I'm going to say here in BIG LETTERS - this is a theoretical discussion based on years of different schools and talking to different parents. THIS IS NOT about a specific situation that I am going through in a school we are now attending.

Let's contrast the fast food problem with a horrible situation with one teacher. A parent probably won't figure this out for a while in the school year. At that point, there are most likely other teachers and classes that are going well. Pulling a kid out of a school for bullying might be able to be done quickly, but for a poor teacher? Not so much. You're lucky if it can happen in a year, and at that point the teacher is in your kid's past, so why bother? In a fast food restaurant, the management is often willing to come up with something to make the customer happy, not so much the administration in schools. If several parents come together and cite a problem, it seems to make administrators more defensive. I think the political ramifications of throwing a fit while leaving your kid in the same classroom is pretty obvious. These are worst case situations, but even  scaled down you can see why, for parents, a bad teacher has bigger ramifications then a bad fast food server.

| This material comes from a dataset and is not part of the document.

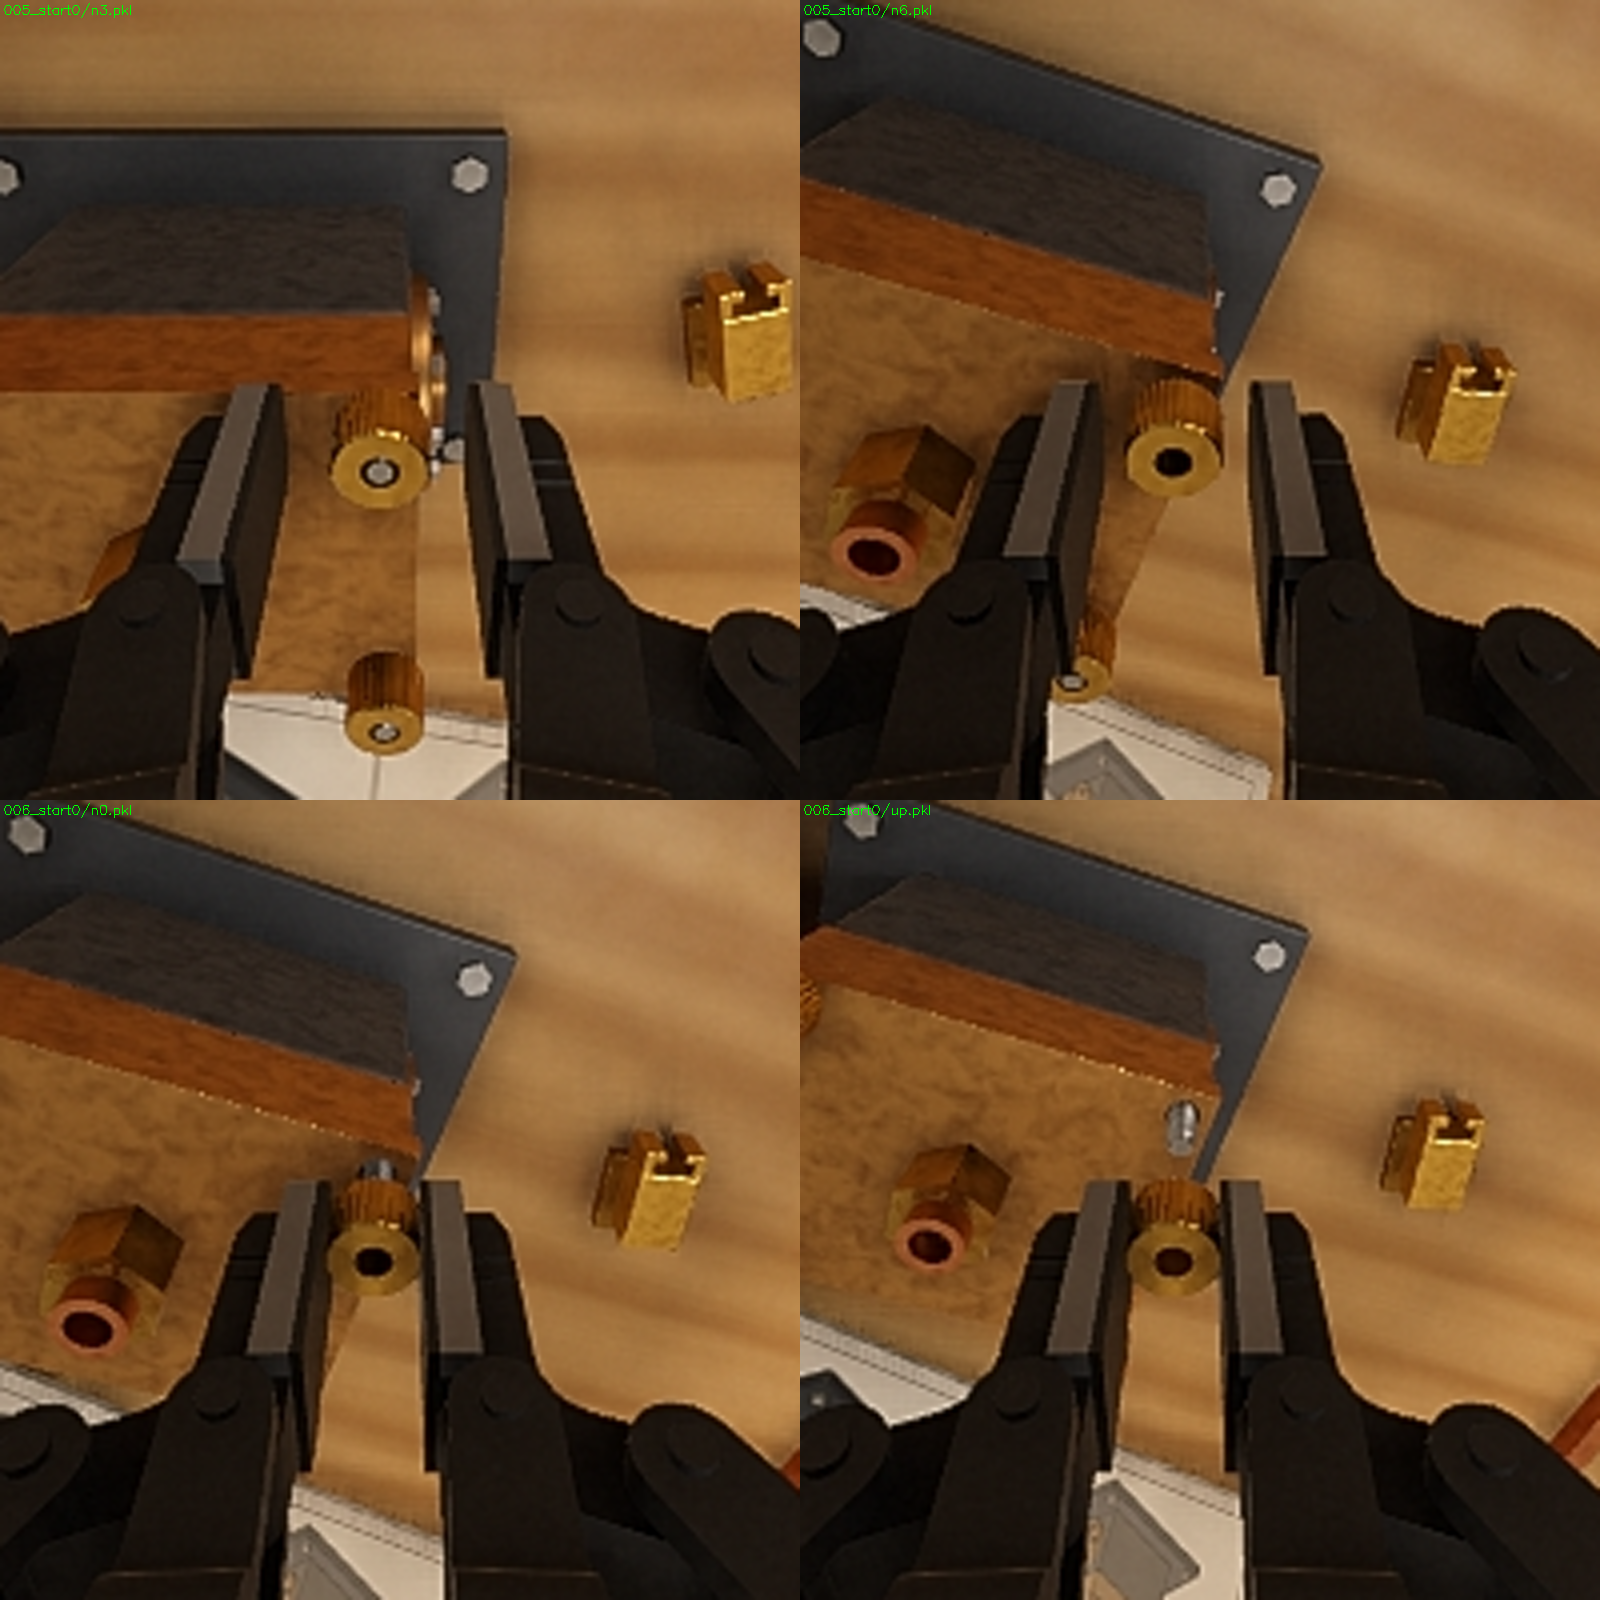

The idea of 1 in 300 sounds nice. It's not my experience. I'm not saying that training and support couldn't bring the numbers down to that level, but as a customer, that's not my concern or business. In my job we have performance reviews, counseling, moving people to positions where they can do less harm, pushing people to quit, out and out firing as options, and I've seen all happen. It's scary and unpleasant, but some people need to go, or at least be isolated so they don't screw everything up.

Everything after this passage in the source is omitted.